Networks of computers such as intranets, local and wide area networks, and the Internet exchange information in “packets.” A packet includes data such as files and programs and can also include a header that contains information that identifies the packet and indicates its origin and destination. The header can further include network protocol identifiers and the version number of the protocol that is to be used to route the information through the network. The header can also contain information identifying the port on the source computer from which the packet was sent and the port on the destination computer to which the packet is to be sent.
Computers connected to the Internet can be given either a static or dynamic Internet Protocol, or IP, address. Packets exchanged through the Internet accordingly often include an IP source address, an IP destination address, and an IP protocol identifier in addition to source and destination port information.

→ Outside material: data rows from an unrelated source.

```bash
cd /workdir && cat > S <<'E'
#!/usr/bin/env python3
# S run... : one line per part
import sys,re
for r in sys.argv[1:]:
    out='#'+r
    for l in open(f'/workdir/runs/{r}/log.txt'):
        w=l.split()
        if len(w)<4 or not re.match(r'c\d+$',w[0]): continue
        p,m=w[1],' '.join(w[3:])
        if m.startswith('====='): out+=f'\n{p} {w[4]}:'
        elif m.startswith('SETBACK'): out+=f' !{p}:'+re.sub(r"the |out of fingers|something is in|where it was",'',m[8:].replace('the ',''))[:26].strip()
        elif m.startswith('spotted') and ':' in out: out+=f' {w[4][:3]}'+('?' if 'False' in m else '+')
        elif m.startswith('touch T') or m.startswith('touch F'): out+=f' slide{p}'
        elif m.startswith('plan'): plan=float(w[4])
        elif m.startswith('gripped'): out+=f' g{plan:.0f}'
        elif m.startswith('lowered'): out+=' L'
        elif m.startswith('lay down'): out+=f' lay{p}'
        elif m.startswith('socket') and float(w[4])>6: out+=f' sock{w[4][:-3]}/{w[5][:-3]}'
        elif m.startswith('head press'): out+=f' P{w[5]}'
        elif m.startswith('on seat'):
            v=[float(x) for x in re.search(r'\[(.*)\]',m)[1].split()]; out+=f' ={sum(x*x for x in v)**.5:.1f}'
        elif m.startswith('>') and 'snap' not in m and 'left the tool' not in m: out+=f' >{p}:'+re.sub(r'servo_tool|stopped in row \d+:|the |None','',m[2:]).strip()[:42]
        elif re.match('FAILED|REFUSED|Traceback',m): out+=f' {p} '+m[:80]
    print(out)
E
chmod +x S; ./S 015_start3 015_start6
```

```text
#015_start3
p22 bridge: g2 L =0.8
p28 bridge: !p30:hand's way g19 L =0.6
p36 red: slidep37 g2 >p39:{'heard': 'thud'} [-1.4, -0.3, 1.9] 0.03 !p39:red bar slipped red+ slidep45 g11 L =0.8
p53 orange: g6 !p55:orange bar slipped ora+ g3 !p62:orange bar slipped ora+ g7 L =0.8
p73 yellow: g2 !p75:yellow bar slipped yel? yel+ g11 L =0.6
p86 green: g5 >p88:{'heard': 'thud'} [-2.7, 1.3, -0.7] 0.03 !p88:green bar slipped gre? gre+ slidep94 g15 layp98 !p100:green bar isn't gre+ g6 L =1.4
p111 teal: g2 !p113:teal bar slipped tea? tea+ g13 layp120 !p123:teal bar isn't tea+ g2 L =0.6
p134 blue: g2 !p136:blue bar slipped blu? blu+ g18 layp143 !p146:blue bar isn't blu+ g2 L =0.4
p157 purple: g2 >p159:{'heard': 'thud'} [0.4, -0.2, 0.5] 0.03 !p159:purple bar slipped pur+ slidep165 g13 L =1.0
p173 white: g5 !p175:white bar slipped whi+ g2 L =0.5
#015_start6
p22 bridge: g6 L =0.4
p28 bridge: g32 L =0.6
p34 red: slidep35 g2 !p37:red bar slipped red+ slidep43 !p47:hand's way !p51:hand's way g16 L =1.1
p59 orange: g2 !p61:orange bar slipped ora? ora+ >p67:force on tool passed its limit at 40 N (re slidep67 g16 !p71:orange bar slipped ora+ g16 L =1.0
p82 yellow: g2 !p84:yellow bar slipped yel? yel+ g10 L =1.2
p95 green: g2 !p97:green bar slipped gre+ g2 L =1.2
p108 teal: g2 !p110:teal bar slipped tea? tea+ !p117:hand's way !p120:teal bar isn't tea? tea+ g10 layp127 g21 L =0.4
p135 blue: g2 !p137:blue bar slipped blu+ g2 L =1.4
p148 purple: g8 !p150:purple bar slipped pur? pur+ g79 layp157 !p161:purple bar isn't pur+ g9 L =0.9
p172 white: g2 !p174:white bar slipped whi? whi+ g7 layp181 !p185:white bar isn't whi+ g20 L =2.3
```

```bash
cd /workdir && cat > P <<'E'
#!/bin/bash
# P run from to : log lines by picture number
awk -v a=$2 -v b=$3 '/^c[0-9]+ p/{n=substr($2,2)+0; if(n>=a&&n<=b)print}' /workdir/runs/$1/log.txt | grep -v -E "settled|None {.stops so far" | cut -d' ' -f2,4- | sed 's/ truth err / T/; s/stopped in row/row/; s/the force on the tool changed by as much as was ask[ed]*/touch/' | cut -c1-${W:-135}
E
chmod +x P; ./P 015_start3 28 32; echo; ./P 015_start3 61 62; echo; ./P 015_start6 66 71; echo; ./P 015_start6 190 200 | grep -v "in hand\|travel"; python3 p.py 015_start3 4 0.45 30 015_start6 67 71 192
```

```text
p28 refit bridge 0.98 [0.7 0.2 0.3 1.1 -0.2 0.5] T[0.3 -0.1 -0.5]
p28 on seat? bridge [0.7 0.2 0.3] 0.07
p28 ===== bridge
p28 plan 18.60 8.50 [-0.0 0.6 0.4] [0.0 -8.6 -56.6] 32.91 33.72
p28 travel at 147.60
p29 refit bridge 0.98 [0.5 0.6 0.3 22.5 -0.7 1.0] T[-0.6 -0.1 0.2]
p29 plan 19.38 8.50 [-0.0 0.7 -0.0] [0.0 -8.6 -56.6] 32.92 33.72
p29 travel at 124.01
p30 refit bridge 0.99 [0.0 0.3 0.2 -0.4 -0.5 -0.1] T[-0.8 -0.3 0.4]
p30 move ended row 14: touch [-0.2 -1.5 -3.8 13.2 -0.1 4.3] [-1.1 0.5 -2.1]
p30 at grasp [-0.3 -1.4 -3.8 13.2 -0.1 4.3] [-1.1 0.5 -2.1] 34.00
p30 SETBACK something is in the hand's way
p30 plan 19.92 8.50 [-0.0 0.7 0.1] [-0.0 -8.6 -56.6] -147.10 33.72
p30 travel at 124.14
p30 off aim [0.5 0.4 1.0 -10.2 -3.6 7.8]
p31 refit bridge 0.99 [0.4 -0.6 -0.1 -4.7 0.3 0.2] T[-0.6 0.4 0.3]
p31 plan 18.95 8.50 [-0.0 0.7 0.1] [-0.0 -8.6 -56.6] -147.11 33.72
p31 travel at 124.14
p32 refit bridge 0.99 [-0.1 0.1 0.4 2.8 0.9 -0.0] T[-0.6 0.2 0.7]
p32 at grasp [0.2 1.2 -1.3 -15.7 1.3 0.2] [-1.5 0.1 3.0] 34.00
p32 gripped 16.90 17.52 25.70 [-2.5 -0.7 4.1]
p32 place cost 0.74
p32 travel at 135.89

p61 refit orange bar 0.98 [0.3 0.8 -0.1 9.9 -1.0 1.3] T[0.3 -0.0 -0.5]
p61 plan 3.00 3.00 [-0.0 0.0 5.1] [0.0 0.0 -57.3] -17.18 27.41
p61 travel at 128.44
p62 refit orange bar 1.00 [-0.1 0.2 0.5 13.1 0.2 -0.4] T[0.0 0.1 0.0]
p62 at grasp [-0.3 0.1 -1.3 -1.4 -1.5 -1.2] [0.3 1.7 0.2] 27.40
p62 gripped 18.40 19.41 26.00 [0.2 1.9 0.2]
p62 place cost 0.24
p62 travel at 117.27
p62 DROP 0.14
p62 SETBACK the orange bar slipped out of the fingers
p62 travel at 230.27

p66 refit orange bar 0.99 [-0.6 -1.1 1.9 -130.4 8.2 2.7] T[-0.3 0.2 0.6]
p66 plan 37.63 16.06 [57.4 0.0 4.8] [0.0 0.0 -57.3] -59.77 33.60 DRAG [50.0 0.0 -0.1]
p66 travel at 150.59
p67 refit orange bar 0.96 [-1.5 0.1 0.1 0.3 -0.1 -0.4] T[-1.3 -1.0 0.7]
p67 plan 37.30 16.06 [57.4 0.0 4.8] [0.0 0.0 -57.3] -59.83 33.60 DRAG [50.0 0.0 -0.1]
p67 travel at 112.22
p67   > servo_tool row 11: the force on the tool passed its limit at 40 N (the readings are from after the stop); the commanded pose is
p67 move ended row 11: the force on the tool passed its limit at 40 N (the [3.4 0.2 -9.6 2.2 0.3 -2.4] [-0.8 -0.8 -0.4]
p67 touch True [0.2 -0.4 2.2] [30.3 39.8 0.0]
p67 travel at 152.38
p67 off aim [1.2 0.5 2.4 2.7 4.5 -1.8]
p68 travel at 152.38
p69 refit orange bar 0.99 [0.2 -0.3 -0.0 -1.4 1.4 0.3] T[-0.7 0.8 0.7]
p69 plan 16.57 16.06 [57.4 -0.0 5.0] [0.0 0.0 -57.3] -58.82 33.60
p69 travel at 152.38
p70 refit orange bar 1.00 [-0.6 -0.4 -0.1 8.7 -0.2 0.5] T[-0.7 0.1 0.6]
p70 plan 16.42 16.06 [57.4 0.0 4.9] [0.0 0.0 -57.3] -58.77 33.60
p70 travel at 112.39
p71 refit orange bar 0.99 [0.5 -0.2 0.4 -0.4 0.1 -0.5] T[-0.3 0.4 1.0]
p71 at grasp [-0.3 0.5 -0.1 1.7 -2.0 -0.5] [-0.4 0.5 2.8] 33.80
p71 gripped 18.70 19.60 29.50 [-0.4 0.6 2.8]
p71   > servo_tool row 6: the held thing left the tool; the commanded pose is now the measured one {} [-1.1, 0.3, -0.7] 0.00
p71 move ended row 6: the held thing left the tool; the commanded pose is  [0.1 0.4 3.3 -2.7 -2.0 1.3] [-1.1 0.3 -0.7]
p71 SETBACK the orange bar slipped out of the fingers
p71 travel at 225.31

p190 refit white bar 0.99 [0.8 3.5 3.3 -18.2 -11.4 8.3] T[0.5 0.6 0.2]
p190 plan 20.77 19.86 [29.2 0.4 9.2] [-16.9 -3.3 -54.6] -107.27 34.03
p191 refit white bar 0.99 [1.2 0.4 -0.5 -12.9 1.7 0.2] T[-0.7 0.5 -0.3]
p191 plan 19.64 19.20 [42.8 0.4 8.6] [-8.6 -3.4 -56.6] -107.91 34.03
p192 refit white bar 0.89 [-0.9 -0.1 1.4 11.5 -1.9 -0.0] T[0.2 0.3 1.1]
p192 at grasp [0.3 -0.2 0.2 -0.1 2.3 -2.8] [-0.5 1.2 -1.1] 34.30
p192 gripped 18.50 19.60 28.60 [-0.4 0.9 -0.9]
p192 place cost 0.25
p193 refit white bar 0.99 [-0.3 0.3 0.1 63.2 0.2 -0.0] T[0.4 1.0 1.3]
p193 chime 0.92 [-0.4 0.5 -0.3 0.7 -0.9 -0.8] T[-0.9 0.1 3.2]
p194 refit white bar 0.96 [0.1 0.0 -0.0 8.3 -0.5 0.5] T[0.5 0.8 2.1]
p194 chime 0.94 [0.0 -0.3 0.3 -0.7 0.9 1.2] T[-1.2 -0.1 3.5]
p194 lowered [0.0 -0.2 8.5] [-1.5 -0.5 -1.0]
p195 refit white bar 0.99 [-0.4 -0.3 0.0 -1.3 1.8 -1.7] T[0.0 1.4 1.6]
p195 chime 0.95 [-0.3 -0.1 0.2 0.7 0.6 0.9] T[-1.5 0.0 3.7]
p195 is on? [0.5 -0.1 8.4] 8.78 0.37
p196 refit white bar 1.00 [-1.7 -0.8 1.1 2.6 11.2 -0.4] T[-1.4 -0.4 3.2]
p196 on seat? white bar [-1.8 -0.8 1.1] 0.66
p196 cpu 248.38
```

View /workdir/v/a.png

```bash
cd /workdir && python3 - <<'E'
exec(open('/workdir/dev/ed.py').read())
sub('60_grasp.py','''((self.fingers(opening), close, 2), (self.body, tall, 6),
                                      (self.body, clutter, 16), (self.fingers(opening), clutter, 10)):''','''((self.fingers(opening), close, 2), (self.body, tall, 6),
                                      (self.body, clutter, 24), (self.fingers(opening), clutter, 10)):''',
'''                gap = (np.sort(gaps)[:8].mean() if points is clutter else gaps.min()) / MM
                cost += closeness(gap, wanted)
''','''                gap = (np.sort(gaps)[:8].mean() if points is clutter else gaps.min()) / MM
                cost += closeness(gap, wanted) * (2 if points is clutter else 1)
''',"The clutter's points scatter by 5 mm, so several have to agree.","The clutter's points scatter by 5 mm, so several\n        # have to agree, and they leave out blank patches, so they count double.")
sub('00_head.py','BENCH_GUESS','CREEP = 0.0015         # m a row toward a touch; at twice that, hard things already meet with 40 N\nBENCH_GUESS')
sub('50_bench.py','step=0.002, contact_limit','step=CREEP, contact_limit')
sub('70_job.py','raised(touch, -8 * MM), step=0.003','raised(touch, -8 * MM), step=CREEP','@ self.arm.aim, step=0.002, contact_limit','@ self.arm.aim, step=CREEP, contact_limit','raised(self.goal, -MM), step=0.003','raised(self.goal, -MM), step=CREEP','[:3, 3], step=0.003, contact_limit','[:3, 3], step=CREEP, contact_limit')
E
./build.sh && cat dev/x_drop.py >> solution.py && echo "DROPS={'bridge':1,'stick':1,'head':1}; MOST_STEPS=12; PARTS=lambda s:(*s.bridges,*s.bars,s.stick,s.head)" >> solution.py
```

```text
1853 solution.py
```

Computer networks, including the Internet, control the exchange of packets in order to prevent the unauthorized disclosure, modification, or execution of data and programs on a networked computer. In packet-switching networks, this is often accomplished through the use of an Access Control List, or ACL, that contains filter rules which indicate whether a packet should be accepted or dropped based on the identifiers included in the packet header.
ACLs are typically implemented, or enforced, by a network device known as firewall. Firewalls are often a combination of software and hardware that receives a packet and then compares the source, destination, protocol and/or other identifiers in the packet header to determine which filter rule “correspond,” or applies, to the packet. The firewall then applies the corresponding rules to the packet in the order they are set forth in a firewall rule table. A filter rule is applied by determining whether the identifiers set forth in the packet header match or fall within the range of values set forth in the filter rule for each identifier. If all of the packet header identifiers match the parameters set forth in a filter rule, an action, typically an ACCEPT/DROP action, is carried out on the packet. If the packet identifiers do not match the values specified in the corresponding filter rule, the next corresponding filter rule is applied to the packet, and the above-described process is repeated. If a packet header does not satisfy any of the corresponding rules, or if no rules are found to correspond to the packet header, a default action, usually a DROP action, is carried out on the packet. The default rule is often the last rule in the firewall rule table.
In recent years, security protocols such as Internet Security Protocol (IPsec) have been implemented. Some secure protocols encrypt both the packet and one or more fields in the packet header (such as the inner port, IP address and protocol information). The encryption of the packet header information complicates enforcement of filter rules because a standard ACL is able only to query and evaluate clear, or unencrypted, packet headers.
Further difficulties can be posed by the introduction of an open network (“ON”) architecture wherein the router includes a control element (CE) that creates and manages the filter rules and a separate forwarding element (FE) that forwards the packets toward to their destination. Such architectures are “open” in the sense that they can be component-based and the components interact according to open interface protocols. In certain ON systems an effective decryption technique must be implemented across a multiplicity of forwarding elements with a single control element.
Like reference symbols in the various drawings indicate like elements.
A system for filtering encrypted packets can be realized by, for example, uploading an ACL and a Security Information Transport Protocol (SITP) mapping table to a Filter Rule Constructor (FRC) that integrates IPsec security information with packet filter rules and generates a graph of filter chains, or filter rule tables. The graph of filter chains can include a clear filter chain, the first rule of which diverts encrypted packets to an outer chain. The outer chain can be configured to route the encrypted packets to a corresponding inner filter chain, which contains the information necessary to decrypt the packet headers and filter the packets based on the identifiers in the encrypted packet header. The FRC that constructs the graph of filter chains may be disposed in a control element of an ON router. The graph of filter chains can be simultaneously downloaded to and enforced by a plurality of forwarding elements in an ON system. This particular implementation provides an IPsec-based VPN-friendly ON architecture.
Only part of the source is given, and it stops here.